Los Angeles is a dry city. A hundred thousand people lived there in 1892, and the Los Angeles River supplied their water.

Two self-taught engineers handled Los Angeles's water: The City Engineer, Fred Eaton, and his Water Superintendent, William Mulholland. Mulholland was a hard-as-nails Irishman. He'd gone off to sea as a teen-ager. He'd studied math and engineering on his own while he did manual labor in California. Eaton had spotted him working in a water-supply ditch. He'd liked Mulholland's hard edges, and he pushed him ahead.

Now, in 1892, Eaton told Mulholland that the Los Angeles River could go dry in a bad year. They should look further away for a water supply. Mulholland scoffed, but drought did come. First, he bled the river dry, but by 1904 that became hopeless. So Mulholland went to Eaton. He said: OK, show me where to get more water.

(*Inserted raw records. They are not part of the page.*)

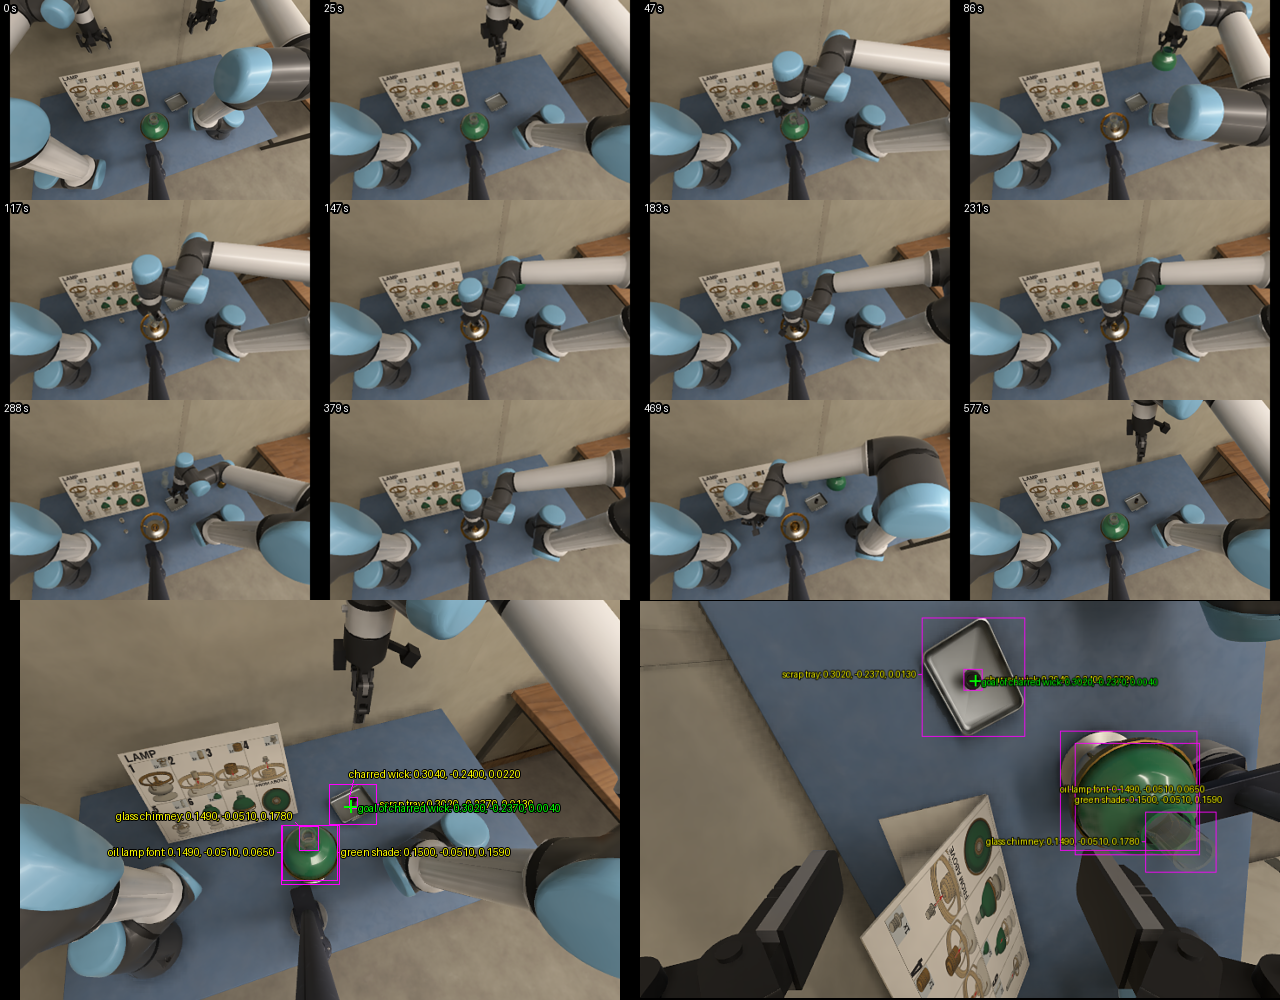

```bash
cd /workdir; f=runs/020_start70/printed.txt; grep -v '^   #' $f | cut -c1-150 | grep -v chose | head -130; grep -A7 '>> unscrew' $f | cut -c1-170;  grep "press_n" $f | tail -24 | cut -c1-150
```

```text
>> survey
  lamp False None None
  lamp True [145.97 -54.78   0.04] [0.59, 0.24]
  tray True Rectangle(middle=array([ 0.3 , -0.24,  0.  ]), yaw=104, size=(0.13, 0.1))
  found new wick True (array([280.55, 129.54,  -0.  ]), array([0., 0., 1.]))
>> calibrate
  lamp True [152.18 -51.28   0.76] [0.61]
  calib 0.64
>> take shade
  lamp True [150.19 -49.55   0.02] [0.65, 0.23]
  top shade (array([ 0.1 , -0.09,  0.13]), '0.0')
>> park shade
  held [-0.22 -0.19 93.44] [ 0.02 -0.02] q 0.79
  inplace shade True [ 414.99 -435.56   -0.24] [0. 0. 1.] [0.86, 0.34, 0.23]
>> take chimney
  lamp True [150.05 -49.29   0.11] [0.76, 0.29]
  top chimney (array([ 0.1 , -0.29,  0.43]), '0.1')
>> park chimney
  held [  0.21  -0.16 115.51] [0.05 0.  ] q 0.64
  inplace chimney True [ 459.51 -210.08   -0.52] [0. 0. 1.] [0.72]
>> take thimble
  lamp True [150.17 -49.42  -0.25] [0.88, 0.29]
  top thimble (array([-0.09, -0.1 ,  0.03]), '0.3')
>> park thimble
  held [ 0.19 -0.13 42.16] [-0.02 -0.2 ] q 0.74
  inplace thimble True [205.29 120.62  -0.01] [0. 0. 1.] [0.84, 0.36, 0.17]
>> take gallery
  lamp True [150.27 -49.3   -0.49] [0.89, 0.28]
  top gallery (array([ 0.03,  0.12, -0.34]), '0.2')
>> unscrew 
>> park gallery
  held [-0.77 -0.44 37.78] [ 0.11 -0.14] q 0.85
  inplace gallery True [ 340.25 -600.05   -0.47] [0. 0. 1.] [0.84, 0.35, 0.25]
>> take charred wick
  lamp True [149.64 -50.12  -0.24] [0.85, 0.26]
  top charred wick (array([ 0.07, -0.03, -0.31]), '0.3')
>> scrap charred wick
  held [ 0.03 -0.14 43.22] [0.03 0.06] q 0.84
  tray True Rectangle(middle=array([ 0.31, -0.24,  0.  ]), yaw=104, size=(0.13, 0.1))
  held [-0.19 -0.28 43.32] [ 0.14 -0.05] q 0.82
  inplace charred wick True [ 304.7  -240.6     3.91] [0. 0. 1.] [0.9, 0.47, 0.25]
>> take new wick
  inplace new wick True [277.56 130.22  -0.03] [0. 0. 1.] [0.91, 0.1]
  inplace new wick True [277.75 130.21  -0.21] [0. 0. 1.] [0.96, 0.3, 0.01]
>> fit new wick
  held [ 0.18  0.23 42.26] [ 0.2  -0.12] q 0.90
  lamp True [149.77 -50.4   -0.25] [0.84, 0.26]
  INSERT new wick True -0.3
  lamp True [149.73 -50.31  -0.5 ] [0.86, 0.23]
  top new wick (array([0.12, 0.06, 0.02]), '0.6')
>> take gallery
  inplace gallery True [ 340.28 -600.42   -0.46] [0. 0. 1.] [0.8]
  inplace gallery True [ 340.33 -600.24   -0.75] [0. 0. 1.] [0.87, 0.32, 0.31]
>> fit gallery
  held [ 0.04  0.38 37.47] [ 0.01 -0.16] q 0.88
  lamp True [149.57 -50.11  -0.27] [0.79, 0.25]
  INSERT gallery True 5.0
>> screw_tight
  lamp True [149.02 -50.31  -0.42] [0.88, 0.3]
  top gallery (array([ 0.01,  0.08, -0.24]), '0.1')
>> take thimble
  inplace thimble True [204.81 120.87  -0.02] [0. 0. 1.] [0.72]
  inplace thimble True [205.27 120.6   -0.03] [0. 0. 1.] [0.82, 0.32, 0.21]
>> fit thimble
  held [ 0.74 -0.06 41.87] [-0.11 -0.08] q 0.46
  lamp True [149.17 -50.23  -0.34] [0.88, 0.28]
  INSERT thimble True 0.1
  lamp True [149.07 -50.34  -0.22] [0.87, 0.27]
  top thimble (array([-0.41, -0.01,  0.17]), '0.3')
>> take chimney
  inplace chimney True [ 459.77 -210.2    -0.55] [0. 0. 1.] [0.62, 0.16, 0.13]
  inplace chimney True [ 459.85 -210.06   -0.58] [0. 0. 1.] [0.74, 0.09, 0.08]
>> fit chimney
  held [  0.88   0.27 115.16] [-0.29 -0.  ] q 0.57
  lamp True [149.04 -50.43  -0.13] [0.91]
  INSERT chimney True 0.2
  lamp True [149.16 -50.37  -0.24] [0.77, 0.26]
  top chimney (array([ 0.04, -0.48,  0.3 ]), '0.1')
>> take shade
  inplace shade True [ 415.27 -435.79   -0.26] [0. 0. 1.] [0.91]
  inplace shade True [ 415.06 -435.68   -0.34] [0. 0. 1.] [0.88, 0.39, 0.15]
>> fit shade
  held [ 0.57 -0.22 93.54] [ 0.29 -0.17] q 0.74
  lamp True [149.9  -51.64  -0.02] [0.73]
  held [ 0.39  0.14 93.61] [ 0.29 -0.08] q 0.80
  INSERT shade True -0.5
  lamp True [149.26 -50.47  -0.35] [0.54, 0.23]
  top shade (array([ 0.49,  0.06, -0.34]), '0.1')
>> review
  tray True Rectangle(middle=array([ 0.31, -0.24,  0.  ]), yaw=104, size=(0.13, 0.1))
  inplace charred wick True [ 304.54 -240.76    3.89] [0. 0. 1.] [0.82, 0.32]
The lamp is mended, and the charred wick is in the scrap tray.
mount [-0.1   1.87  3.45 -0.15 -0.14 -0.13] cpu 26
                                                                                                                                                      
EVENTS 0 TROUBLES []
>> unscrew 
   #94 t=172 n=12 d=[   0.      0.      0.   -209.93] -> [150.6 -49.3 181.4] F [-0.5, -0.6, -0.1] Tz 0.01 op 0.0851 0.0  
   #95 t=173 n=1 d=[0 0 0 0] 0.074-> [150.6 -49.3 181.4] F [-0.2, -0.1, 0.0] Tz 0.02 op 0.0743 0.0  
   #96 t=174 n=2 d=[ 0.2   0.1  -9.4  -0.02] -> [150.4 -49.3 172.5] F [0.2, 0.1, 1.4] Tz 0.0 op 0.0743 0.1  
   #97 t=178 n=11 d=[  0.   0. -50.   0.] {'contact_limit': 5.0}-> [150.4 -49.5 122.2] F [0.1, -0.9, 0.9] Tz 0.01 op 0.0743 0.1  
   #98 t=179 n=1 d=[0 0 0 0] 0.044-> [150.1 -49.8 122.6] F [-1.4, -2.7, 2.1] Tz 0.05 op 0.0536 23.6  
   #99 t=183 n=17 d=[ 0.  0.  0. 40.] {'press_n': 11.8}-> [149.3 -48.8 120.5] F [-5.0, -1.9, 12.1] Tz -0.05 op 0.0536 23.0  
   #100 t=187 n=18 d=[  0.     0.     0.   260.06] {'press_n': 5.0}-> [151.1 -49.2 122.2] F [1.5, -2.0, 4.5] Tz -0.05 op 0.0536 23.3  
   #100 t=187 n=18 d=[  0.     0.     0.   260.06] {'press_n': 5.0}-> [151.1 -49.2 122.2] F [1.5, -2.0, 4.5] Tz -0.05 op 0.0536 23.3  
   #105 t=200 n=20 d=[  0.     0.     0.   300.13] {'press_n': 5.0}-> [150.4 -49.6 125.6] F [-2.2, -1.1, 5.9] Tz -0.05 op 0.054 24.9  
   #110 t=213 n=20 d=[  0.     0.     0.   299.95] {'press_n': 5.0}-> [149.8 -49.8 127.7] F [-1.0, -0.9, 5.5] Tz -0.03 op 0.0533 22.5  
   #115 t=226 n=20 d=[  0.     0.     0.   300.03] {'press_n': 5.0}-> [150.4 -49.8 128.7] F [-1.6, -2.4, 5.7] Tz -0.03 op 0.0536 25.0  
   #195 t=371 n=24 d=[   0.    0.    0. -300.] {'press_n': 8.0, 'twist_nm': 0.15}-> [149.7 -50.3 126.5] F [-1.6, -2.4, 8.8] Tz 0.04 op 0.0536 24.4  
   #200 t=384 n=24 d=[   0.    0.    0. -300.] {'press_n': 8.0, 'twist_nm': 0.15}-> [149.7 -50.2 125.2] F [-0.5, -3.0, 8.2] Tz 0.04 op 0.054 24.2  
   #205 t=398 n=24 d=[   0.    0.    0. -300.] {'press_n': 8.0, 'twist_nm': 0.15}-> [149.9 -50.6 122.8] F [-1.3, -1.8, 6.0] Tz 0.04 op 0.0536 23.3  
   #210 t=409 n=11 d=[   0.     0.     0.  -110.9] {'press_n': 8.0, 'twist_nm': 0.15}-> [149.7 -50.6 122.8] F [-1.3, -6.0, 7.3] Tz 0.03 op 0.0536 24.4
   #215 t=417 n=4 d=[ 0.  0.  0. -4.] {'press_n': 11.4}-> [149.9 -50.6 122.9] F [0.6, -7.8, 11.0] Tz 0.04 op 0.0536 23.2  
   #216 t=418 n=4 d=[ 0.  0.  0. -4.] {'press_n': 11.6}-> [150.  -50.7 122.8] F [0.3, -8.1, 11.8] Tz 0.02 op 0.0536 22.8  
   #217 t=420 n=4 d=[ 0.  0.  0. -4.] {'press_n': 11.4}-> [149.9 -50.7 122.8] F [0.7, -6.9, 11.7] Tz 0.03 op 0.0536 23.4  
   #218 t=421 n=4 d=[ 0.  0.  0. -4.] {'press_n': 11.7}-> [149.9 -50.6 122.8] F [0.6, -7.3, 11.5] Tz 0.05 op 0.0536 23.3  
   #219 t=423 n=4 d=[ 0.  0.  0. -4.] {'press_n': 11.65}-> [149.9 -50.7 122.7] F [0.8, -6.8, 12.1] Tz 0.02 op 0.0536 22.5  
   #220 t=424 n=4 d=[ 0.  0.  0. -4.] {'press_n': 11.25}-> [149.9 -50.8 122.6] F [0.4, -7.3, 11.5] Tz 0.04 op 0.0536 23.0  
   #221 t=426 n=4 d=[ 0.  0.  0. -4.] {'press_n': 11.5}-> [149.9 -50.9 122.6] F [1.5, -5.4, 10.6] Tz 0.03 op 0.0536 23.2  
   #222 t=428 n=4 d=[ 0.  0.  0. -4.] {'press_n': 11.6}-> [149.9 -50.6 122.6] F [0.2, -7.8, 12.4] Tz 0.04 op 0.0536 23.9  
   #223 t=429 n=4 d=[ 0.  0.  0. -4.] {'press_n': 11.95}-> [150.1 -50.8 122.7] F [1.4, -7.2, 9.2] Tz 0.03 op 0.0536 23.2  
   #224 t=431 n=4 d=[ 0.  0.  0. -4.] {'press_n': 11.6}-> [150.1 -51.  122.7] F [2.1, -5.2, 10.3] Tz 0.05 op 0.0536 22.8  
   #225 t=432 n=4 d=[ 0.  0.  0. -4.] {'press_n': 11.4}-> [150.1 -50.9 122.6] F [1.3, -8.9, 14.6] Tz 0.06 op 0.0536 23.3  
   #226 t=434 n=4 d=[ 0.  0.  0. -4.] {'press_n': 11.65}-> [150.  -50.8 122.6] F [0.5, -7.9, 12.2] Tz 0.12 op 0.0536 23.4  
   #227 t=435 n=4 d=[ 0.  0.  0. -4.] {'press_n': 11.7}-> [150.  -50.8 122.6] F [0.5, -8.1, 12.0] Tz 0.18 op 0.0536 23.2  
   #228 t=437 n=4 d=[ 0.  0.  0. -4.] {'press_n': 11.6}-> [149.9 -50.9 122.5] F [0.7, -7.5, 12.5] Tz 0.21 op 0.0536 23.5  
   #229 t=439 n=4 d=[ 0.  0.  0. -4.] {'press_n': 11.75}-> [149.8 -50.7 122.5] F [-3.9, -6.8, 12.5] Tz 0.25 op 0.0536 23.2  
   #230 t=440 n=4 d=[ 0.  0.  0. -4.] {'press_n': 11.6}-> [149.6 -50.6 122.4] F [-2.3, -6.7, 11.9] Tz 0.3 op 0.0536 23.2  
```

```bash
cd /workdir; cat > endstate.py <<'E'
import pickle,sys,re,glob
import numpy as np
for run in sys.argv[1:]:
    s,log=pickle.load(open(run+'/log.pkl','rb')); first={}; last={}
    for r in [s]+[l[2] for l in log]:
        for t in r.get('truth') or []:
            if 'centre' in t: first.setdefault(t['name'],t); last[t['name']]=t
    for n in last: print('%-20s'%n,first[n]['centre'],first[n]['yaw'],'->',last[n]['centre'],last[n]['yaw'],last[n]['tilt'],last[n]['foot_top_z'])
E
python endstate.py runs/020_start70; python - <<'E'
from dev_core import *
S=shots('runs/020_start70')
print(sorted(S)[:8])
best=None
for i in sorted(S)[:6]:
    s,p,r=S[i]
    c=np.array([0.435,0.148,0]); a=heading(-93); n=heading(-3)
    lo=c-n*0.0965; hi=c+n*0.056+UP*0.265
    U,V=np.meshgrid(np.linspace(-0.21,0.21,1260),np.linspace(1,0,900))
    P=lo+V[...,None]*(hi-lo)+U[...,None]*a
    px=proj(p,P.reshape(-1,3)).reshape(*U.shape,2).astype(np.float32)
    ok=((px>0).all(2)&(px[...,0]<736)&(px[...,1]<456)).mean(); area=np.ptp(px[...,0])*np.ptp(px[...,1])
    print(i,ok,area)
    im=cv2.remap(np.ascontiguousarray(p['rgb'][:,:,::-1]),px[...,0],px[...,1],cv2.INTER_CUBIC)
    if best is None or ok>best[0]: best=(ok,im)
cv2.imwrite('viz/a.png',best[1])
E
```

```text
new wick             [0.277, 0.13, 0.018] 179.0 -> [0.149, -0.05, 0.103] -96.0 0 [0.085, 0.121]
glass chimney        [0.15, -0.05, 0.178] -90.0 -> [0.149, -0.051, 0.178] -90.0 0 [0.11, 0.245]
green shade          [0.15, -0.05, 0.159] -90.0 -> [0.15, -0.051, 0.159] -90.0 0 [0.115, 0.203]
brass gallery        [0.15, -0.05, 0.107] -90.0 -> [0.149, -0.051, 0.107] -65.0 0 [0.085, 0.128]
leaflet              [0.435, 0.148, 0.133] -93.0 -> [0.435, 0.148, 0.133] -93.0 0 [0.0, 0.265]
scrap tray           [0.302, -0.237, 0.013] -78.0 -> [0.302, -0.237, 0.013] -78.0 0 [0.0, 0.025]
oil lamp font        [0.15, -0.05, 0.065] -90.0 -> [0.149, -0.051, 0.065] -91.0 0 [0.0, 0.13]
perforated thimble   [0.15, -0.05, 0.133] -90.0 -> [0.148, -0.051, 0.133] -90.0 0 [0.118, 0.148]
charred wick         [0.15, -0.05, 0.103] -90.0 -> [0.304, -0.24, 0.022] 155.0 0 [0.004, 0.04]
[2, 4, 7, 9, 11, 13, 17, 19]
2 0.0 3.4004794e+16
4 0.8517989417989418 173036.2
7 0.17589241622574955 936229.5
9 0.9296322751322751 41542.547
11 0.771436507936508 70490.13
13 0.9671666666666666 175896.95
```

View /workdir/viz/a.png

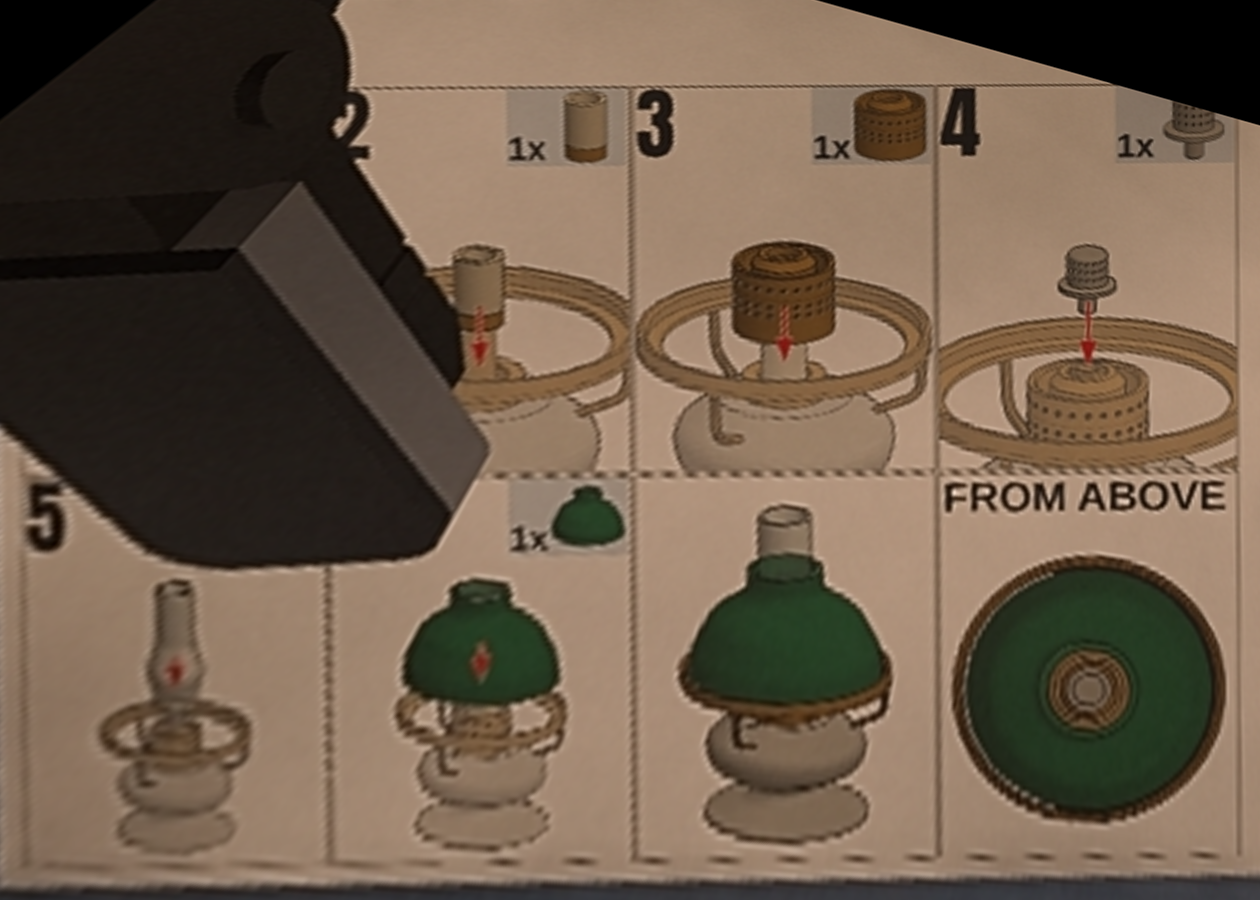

Eaton took him 100 miles into the Owens River Valley. They surveyed the route and found that they could bring water in by gravity alone, without any pumping. They decided to go for it.

First Eaton and his cronies went into Owens Valley posing as ranchers. They bought land from unsuspecting locals. Next they cut a shady deal with the Department of the Interior. One day Owens Valley residents saw that their water had been stolen. Instead of living in a rich agricultural area, they'd become desert dwellers.

So began a great but destructive work of civil engineering. Mulholland scooped up Irish and Cornish workers from the mined-out Comstock Lode. He built dams to power his machinery. In came steam shovels and dirt movers. He siphoned the Owens River through valleys, over mountains, and down into Los Angeles.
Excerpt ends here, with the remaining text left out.